菅首相 あらためてオバマ大統領に震災後初めてお会いをする中で、心からお礼を申し上げたいと思います。震災発生後、直後に電話をいただきまして、それ以来3度の電話をいただきました。また震災発生直後からロナルド・レーガン航空母艦を送っていただき、トモダチ作戦を展開していただきました。そして原子力事故に関しても、いろいろな専門的知識を持つ人材、そして機材を惜しみなく提供していただきました。この一連の米国の、大統領の行動を通して、本当に日米同盟というものの絆の深さを、私自身も深く感じましたし、日本国民全員が深く感じて心から感謝を申し上げたいと思います。

 こうしたご支援をいただいたからには、わが国は必ず復旧・復興して、世界の中でアメリカと共に世界のいろいろな活動に参加できる、そういう国としてより一層の力を高めてまいりたいと、またそのことができると確信しております。

 この大震災が始まる前からわが国は経済の再生、さらには財政の健全化、また社会保障の改革、そういった課題に取り組んでおりました。

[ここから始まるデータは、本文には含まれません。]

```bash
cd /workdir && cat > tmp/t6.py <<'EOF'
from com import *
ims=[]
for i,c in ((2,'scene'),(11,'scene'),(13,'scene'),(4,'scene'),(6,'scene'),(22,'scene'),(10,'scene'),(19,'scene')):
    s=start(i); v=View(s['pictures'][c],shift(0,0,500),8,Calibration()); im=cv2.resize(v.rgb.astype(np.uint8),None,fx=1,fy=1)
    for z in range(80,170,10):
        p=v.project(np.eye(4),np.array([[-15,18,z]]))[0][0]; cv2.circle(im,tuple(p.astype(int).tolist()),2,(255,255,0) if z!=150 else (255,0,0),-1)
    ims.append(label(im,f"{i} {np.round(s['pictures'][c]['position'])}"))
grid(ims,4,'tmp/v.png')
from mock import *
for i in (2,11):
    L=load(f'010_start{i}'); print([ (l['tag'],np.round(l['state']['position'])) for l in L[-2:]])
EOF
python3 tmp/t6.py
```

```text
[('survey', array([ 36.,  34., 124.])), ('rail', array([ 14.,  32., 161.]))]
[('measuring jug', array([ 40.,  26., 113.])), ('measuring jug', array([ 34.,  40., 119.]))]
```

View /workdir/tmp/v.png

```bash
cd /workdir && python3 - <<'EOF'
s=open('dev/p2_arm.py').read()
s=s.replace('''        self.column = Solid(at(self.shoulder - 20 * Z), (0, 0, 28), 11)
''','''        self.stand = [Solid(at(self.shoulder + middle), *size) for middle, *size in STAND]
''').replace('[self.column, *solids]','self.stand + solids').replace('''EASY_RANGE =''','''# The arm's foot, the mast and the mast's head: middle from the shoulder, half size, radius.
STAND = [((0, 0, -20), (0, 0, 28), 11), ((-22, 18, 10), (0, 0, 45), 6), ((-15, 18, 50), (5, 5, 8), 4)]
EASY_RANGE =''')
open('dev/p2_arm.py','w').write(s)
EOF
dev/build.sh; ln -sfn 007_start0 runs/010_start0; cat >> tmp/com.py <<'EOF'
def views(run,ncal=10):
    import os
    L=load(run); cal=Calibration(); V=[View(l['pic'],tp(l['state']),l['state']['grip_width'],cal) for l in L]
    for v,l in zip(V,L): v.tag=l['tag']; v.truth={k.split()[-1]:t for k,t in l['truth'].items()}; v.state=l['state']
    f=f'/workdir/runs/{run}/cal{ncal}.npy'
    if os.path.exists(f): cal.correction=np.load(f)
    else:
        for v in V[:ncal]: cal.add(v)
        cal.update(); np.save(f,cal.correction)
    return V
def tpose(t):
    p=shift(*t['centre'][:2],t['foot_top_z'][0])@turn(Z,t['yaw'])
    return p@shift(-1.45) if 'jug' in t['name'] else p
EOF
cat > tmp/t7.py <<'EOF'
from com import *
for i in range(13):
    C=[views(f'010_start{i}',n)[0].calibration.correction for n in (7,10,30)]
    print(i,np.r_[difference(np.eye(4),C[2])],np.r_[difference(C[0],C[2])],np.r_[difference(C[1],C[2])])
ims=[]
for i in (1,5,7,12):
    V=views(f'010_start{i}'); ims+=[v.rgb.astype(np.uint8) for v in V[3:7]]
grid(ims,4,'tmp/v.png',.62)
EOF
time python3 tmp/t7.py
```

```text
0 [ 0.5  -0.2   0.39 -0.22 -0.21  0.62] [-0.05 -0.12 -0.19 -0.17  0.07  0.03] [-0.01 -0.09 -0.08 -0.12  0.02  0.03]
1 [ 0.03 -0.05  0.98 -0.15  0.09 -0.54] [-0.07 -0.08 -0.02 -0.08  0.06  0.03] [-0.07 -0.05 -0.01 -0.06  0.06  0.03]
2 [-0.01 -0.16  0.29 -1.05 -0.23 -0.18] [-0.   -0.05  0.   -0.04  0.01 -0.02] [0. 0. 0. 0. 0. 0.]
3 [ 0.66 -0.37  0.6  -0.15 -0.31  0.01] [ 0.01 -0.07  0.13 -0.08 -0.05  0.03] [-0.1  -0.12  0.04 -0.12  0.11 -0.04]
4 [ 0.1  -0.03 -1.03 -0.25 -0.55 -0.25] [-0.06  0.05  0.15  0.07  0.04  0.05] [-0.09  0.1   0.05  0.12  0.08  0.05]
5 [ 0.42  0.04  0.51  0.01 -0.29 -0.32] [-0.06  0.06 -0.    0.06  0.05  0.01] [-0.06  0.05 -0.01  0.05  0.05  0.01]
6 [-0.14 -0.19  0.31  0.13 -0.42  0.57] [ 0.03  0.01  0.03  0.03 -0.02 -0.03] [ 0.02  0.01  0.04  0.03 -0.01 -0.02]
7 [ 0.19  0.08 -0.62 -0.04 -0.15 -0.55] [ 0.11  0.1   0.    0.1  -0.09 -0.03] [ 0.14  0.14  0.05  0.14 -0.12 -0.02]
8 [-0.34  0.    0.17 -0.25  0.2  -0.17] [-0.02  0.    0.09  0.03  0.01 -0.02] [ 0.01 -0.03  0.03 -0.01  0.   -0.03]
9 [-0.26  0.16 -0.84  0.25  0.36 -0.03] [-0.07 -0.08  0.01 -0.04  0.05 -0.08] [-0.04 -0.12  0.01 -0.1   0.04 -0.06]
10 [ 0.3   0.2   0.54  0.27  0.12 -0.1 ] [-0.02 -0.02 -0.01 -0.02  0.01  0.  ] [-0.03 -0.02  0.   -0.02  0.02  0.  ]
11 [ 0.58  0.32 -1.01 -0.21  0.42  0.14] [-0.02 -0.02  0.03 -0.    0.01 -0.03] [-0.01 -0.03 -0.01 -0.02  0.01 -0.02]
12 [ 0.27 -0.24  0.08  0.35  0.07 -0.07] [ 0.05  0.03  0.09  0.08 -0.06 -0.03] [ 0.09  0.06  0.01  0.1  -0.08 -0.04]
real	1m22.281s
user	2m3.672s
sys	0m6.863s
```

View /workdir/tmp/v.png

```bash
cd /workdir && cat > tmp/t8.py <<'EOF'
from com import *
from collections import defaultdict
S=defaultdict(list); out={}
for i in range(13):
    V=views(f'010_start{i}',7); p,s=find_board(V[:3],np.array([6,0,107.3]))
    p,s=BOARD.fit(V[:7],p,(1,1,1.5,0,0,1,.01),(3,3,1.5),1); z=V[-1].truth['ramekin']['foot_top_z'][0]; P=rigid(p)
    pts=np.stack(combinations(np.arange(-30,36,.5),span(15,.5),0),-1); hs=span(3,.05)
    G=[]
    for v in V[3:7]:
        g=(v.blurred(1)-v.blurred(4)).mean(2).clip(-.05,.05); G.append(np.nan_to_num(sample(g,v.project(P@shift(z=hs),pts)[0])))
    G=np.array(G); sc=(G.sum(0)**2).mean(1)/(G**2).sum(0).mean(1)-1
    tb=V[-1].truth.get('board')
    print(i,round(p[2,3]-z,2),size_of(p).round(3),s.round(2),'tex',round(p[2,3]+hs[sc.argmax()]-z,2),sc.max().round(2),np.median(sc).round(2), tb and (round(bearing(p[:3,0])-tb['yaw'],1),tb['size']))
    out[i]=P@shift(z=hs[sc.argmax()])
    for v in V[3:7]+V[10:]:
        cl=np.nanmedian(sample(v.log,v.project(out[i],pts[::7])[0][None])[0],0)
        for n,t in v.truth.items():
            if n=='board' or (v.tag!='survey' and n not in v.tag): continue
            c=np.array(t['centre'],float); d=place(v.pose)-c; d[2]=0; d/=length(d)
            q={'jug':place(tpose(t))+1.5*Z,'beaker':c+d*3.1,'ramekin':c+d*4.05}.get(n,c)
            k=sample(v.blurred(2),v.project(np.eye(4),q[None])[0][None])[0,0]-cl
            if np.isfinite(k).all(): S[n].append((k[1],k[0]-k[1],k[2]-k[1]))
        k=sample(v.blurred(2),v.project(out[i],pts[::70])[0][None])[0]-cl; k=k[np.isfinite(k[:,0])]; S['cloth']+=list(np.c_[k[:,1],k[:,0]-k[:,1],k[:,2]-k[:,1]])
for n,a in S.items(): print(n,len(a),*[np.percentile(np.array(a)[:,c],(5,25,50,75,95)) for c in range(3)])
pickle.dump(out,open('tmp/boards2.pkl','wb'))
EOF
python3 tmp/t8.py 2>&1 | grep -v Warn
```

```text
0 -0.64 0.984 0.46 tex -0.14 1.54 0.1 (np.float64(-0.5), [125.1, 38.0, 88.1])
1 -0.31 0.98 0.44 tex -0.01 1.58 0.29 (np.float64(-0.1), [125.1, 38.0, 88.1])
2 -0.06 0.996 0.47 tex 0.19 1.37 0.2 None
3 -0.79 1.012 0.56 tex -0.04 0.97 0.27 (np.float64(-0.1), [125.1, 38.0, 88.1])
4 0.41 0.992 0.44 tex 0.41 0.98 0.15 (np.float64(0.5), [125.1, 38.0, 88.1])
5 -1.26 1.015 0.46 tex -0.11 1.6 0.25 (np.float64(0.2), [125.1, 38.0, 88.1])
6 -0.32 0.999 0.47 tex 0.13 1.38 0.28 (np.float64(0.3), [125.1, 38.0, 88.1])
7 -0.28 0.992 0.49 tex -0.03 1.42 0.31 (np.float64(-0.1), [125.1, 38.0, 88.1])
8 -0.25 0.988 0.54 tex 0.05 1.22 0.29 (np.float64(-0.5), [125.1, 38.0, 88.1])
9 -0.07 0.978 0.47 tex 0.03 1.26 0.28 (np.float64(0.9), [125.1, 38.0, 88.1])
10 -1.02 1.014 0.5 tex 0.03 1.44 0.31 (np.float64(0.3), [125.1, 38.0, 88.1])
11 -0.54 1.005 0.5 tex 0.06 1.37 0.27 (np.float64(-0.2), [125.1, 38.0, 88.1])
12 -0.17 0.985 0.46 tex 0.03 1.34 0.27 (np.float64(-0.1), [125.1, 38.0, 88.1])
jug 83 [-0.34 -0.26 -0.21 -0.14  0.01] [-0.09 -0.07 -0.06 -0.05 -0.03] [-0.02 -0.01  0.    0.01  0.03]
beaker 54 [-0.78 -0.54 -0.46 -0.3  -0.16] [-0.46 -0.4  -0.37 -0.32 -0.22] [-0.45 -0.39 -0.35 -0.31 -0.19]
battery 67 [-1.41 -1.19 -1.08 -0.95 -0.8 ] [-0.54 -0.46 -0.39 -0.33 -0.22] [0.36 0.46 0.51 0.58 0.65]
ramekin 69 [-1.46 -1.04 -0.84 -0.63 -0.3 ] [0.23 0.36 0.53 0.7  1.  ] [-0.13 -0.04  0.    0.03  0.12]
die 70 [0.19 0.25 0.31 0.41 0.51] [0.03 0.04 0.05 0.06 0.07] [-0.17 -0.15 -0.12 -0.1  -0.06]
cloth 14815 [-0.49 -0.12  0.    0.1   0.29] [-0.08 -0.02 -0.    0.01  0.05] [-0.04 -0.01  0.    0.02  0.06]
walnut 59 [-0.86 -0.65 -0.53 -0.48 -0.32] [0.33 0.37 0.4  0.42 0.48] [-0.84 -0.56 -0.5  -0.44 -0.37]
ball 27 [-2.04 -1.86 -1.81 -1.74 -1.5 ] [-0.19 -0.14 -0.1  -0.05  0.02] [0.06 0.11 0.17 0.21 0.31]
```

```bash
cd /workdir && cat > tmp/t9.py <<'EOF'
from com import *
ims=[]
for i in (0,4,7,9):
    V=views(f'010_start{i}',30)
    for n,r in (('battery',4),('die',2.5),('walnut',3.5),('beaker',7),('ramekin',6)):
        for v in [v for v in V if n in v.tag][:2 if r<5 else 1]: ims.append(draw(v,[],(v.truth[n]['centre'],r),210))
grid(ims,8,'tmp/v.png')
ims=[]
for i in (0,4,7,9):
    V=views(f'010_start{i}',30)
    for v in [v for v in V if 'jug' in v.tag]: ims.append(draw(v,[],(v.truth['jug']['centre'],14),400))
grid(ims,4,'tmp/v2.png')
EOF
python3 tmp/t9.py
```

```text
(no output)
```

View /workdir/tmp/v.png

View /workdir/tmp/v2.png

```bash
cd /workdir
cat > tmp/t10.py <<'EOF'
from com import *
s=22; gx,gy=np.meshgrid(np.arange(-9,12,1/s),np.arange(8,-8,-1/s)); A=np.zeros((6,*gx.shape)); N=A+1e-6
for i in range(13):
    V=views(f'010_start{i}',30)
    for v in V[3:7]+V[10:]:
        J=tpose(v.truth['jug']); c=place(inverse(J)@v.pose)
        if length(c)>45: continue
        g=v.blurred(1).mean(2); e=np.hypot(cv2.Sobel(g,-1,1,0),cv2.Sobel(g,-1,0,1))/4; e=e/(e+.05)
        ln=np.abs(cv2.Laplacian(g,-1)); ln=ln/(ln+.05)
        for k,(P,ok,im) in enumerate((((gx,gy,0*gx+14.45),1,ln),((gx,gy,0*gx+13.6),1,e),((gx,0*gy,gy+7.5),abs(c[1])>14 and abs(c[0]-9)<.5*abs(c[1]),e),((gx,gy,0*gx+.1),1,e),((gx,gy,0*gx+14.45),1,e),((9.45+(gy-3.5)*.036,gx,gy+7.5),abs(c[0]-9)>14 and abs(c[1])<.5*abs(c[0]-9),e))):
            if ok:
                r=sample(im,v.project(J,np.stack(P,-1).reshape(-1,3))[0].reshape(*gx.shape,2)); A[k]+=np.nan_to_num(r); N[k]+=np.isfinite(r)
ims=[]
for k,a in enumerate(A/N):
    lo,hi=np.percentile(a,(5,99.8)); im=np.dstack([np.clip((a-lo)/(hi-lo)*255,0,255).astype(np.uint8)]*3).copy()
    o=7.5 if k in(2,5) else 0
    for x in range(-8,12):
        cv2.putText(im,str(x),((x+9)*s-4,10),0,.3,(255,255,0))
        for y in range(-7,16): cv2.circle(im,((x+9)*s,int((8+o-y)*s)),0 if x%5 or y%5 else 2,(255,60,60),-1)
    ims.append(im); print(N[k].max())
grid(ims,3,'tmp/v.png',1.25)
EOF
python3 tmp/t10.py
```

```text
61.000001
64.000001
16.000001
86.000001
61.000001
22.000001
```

そしてこの震災で一時期そういうものが止まった時期もありましたけれども、今、震災の復興と同時に、そうした震災の前から取り組まなければならないと考えていた課題に果敢に再度取り組みをスタート――再スタートさせております。

 その中でわが国は「第3の開国」という表現で、かつての明治維新における開国、そして太平洋戦争後の開国、そして今回あらためて世界に対して経済の問題、貿易の問題で積極的につながりを深めていくと、そのことを言ってきたわけですけれども、いよいよ本格的にそれに取り組んでいきたいと考えております。

 貿易の自由化に関して、TPPについても、本来は6月までに交渉参加をするかどうかを決めるということで進めてまいりましたが、この震災で少し遅れていますけども、そう遅くならない時期にこの問題についても方針を早期に固めていきたい、こう思っております。

 また今、中東の問題、北アフリカの問題、さらにはイラン、シリア、そして先ほど触れられたアフガニスタンやパキスタン、そういった多くの課題があることを私たちも感じております。そういう分野についてわが国としてやれること、特に先ほど言っていただいたアフガニスタンに対するいろいろな開発支援、そしてパキスタンに対する開発支援など、協力できる分野では積極的に協力して共に進めていきたいと思っております。

 また東アジアの問題では、これはもちろんわが国自身の安全保障にも深く関わる問題でありますけれども、特に北朝鮮の核開発をいかにして止めるかということ、そしてまた拉致問題についてもアメリカの協力を得て解決し、この地域の非核化というものをぜひ実現するために日本としても全力をあげたいと思っています。

 いずれにしてもまずはこの震災からの復興によって日本経済の力を再び強くして、そして今申し上げたようなことに積極的に取り組めるよう、更なる努力をしていきたいと思っておりますので、これまでいただいたご支援に加えてこれからもぜひそうした面でのご協力を心からお願い申し上げます。